EUFORIA KOTA BARU PESAING JAKARTA

PROYEK BESAR DI TENGAH TRANSFORMASI STRUKTURAL KABUPATEN BEKASI

Rencana pengembangan kawasan Meikarta pada akhirnya memang diharapkan mampu mendorong dan meningkatkan pendapatan perkapita Kabupaten Bekasi yang tengah berada dalam tahap transformasi struktural

  • Pabrik semen di kawasan Cikarang, Kabupaten Bekasi, Jawa Barat, Jumat (1/9). Validnews/Agung Natanael
    Pabrik semen di kawasan Cikarang, Kabupaten Bekasi, Jawa Barat, Jumat (1/9). Validnews/Agung Natanael

    Oleh: Dr. Nugroho Pratomo*

    Pertumbuhan kota-kota di Indonesia terutama di Jawa relatif sangat cepat dan masif. Hal tersebut secara umum terkait dengan pertumbuhan jumlah penduduk yang juga pesat. Karenanya, kebutuhan atas perumahan menjadi sesuatu yang tidak terelakan lagi. Terlebih pada daerah-daerah yang menjadi pusat-pusat perekonomian, dimana terdapat berbagai kegiatan bisnis dan industri.

    Padatnya daerah-daerah khususnya Jabodetabek, telah mendorong beberapa pengembang perumahan untuk melakukan ekspansi ke berbagai daerah lain. Salah satu wilayah yang kini mengalami pertumbuhan yang pesat adalah Kabupaten Bekasi. Berbagai pusat-pusat industri terus tumbuh di daerah tersebut.

    Keberadaan Kabupaten Bekasi sebagai yang sebelumnya banyak dikenal sebagai produsen padi, kini telah tumbuh sebagai sebuah “perkotaan” baru. Sebagai sebuah daerah yang memiliki status kabupaten, maka Kabupaten Bekasi pada dasarnya memiliki karateristik yang berbeda dengan daerah dengan status kota. Status kabupaten pada awalnya sering dimaknai sebagai “pedesaaan”. Karenanya, secara administratif, daerah yang berada di bawah kabupaten disebut dengan nama desa. Sedangkan pada daerah dengan status kota, daerah dibawahnya disebut dengan kelurahan.

    Kabupaten Bekasi
    Berdasarkan data Kabupaten Bekasi Dalam Angka 2016 (BPS Kabupaten Bekasi, 2016),  secara geografis letak Kabupaten Bekasi berada pada posisi 6° 10’ 53” – 6° 30’ 6” Lintang Selatan dan 106° 48’ 28” -107° 27’ 29” Bujur Timur. Topografinya terbagi atas dua bagian, yaitu dataran rendah yang meliputi sebagian wilayah bagian utara dan dataran bergelombang di wilayah bagian selatan. Ketinggian lokasi antara 6 – 115 meter dan kemiringan 0 – 25°. Luas daerah Kabupaten Bekasi adalah 127.388 Ha.
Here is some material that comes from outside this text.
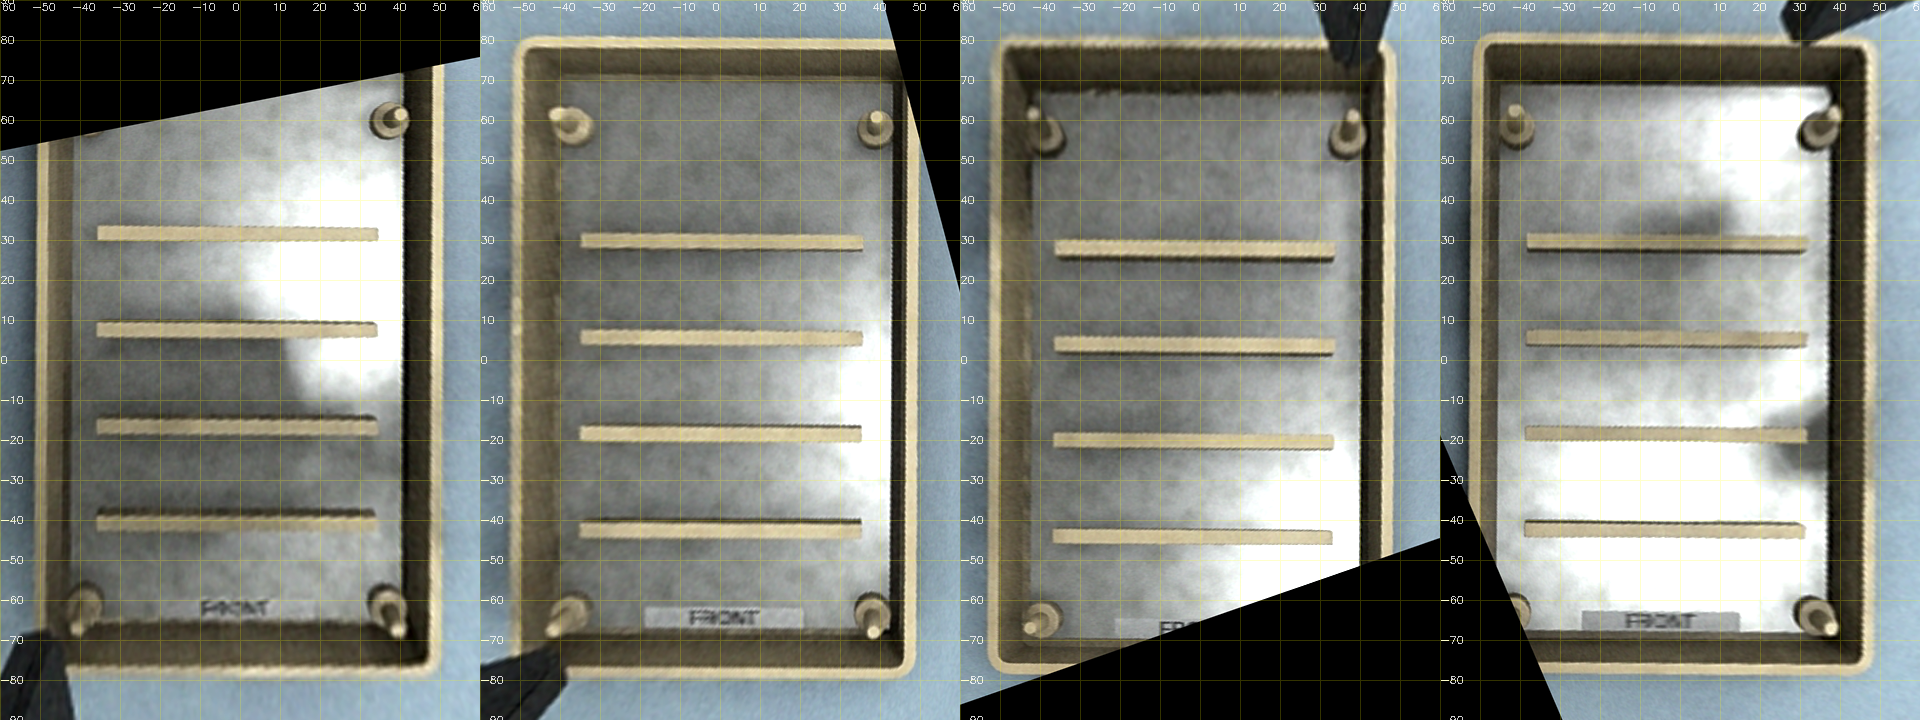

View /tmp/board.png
    Jumlah Penduduk Kabupaten Bekasi tahun 2015 berjumlah 3.246.013 jiwa. Rata-rata kepadatan penduduk sebesar 2.548 jiwa per km2. Wilayah yang paling padat penduduknya adalah Kecamatan Tambun Selatan yang mencapai 10.994 jiwa per Km persegi. Sedangkan wilayah yang paling rendah kepadatannya adalah Kecamatan Muaragembong, yaitu 269 jiwa per Km persegi. 

    Berdasarkan hasil survei angkatan kerja, hingga tahun 2015, jumlah angkatan kerja di Kabupaten Bekasi mencapai hampir 1,5 juta orang. Berdasar jumlah tersebut, hampir 90% telah bekerja. Sisanya, 10% masih mencari pekerjaan. Dibandingkan dengan tahun 2014, maka persentase angkatan kerja yang bekerja menurun. Tahun 2014, persentase yang bekerja hampir mencapai 93%, sedangkan yang mencari pekerjaan hanya 7%.
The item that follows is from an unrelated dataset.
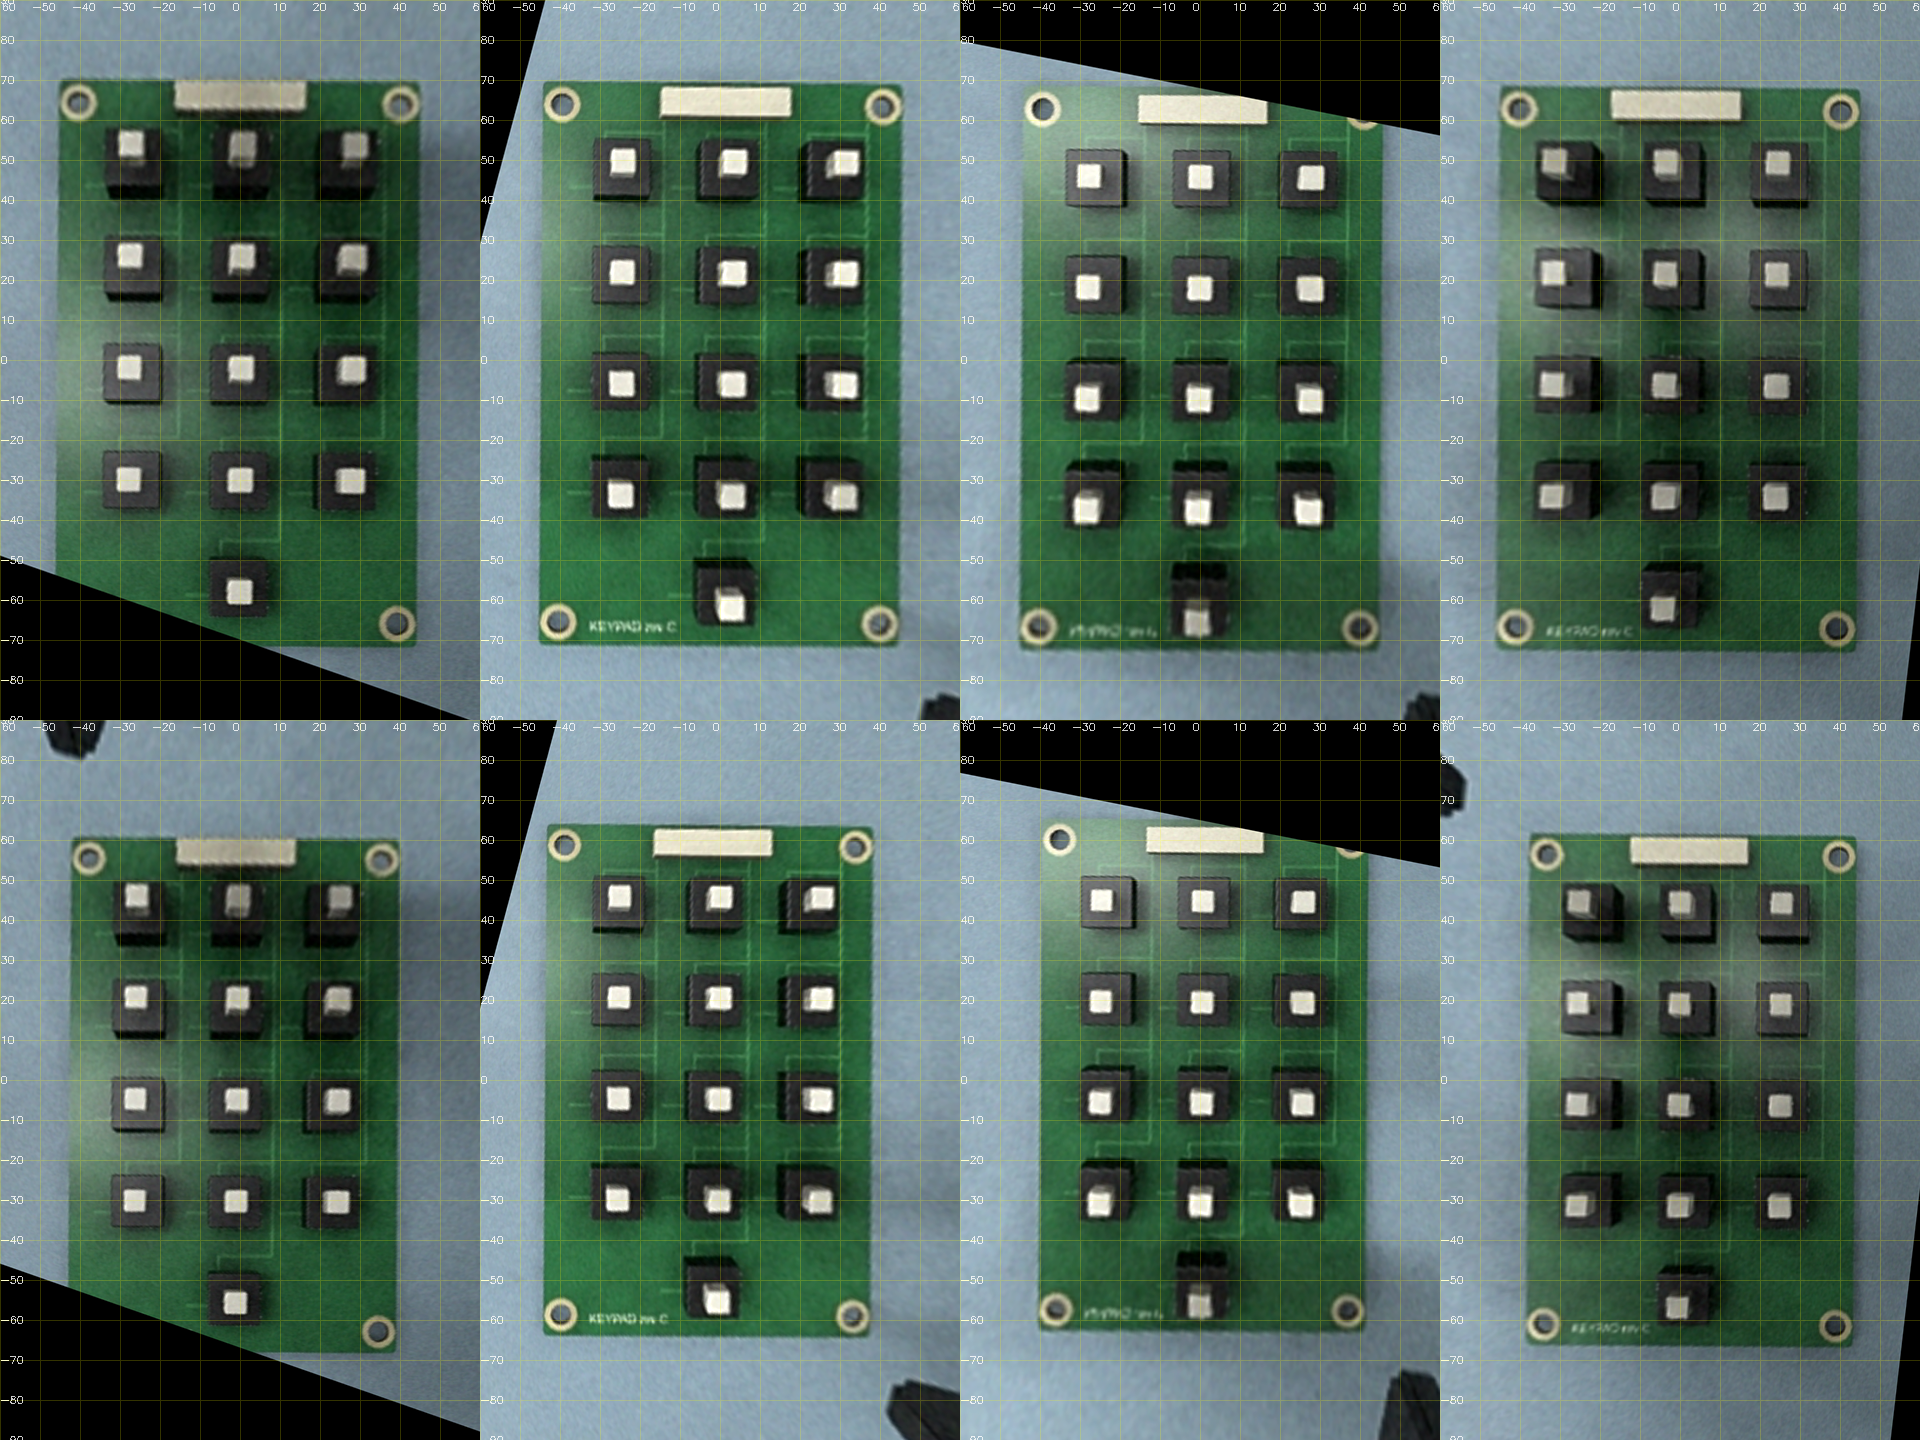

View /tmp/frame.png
    Mencermati kondisi ketenagakerjaan yang berkembang di Kabupaten Bekasi, laporan BPS menunjukkan bahwa semakin banyak penduduk Kabupaten Bekasi yang bekerja di sektor industri pengolahan. Meski demikian, persentase yang bekerja di sektor industri pengolahan pada tahun 2015, mengalami penurunan dibanding tahun 2014. Sementara yang bekerja di sektor pertanian, persentase di tahun 2015 menurun drastis dibandingkan tahun 2014.

    Data ketenagakerjaan tersebut menunjukkan bahwa selama ini telah terjadi transformasi struktural di Kabupaten Bekasi. Transformasi struktural secara teoritis terjadi di negara-negara atau daerah-daerah yang sedang berkembang.
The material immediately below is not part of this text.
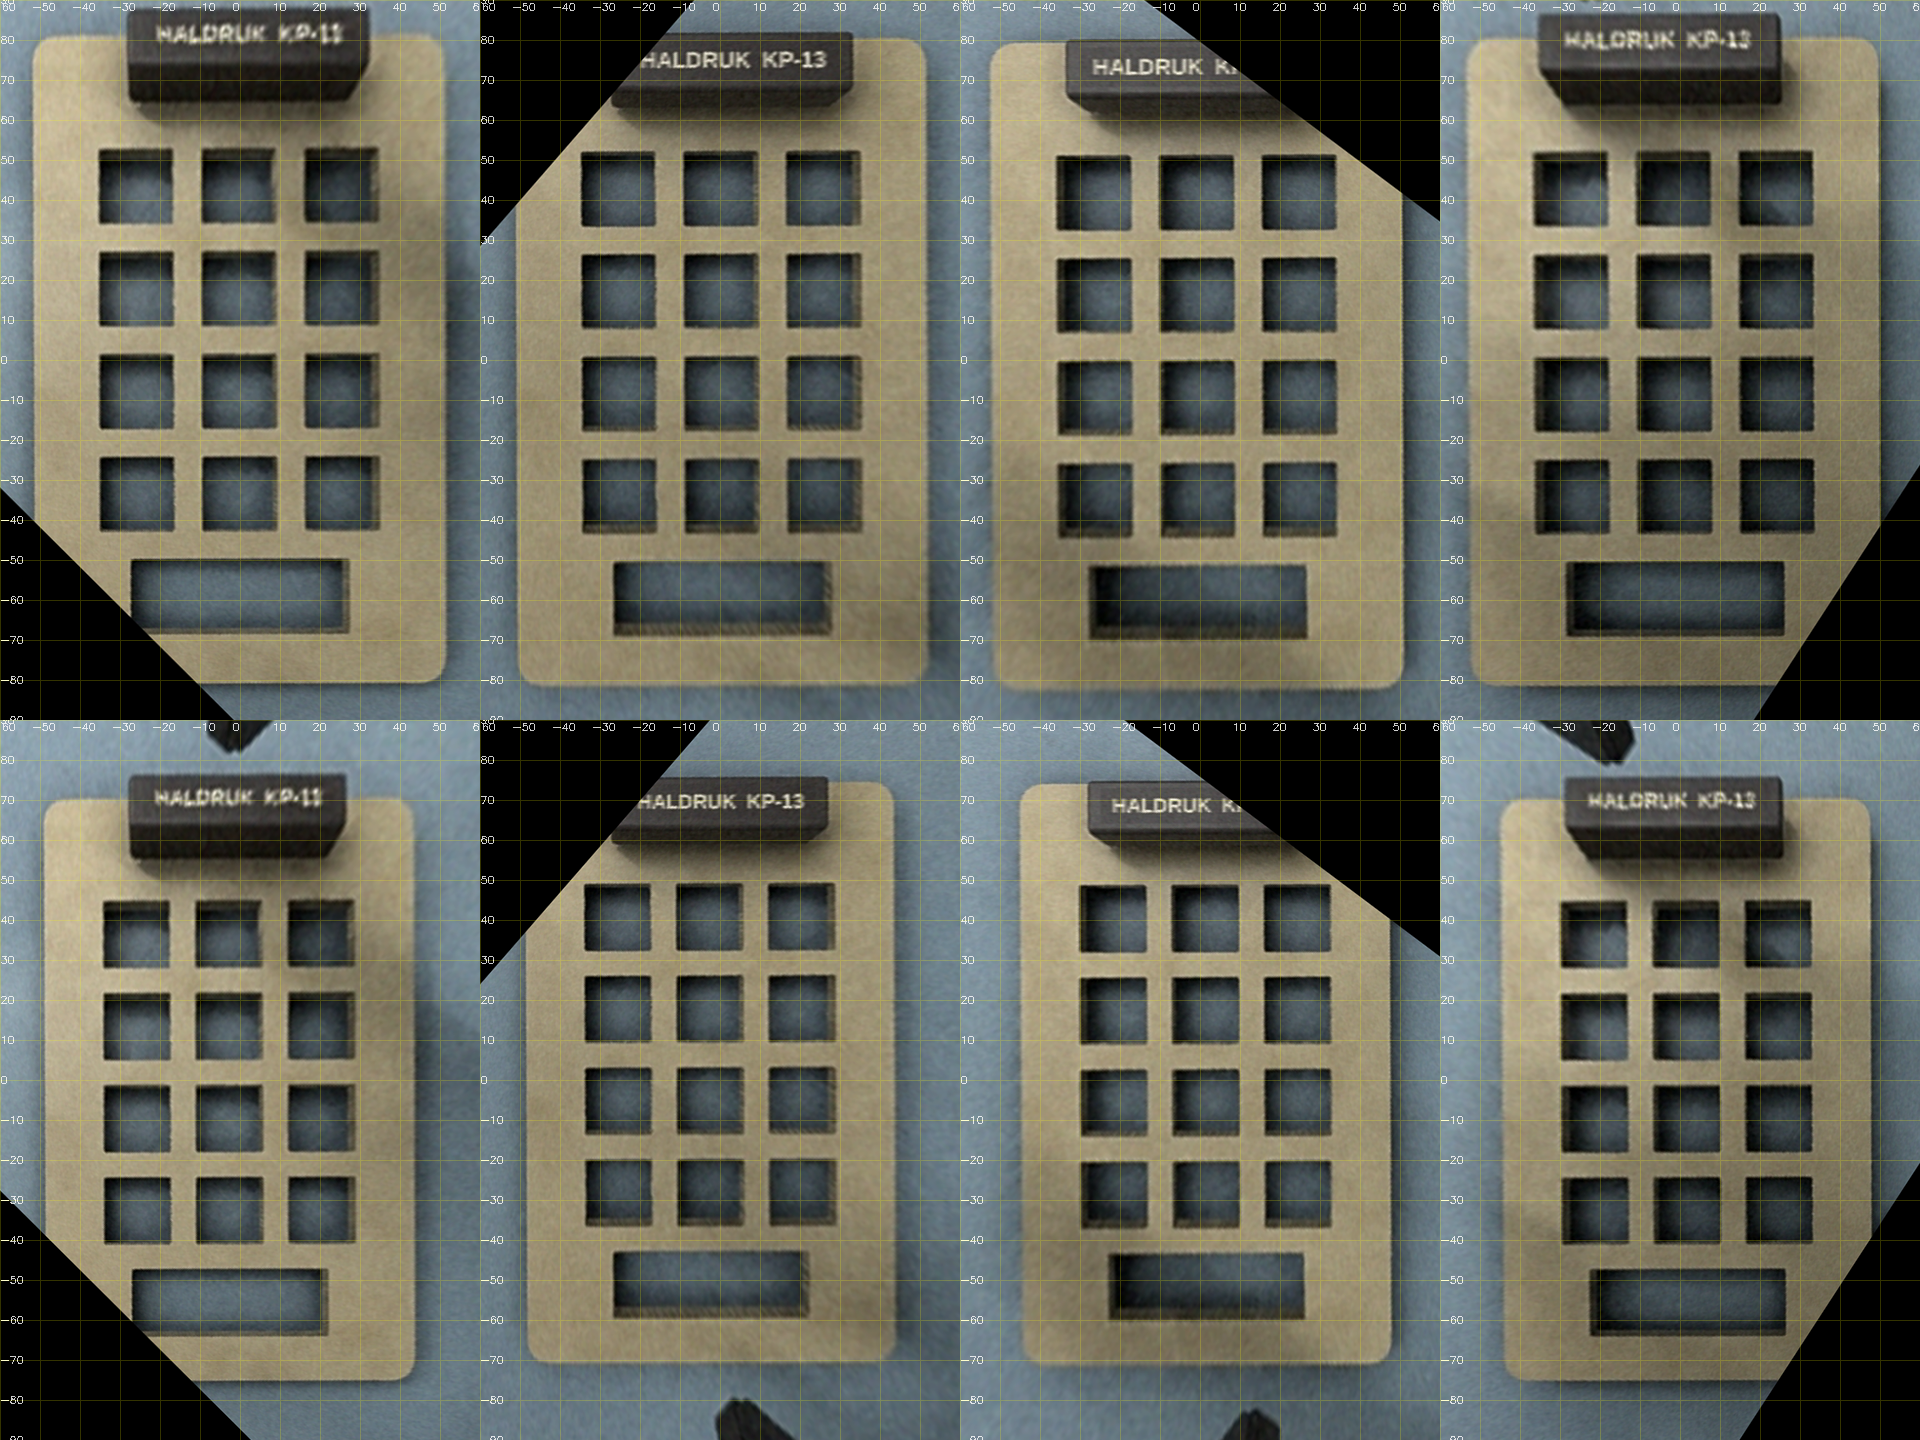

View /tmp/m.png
    Di daerah tersebut umumnya terjadi transformasi dari sektor pertanian kepada sektor industri. Transformasi struktural tersebut seringkali ditandai dengan terjadinya perubahan dalam komposisi perekonomian daerah tersebut. Beberapa indikatornya antara lain ialah perubahan bahan komposisi produksi, permintaan, perdagangan dan lain-lain (Chenery & Syrquin, 1975). Harapannya adalah meningkatnya pendapatan dan kesejahteraan, yang diindikasikan dengan peningkatan pendapatan perkapita seiring dengan meningkatnya peran sektor industri (Chenery, 1960).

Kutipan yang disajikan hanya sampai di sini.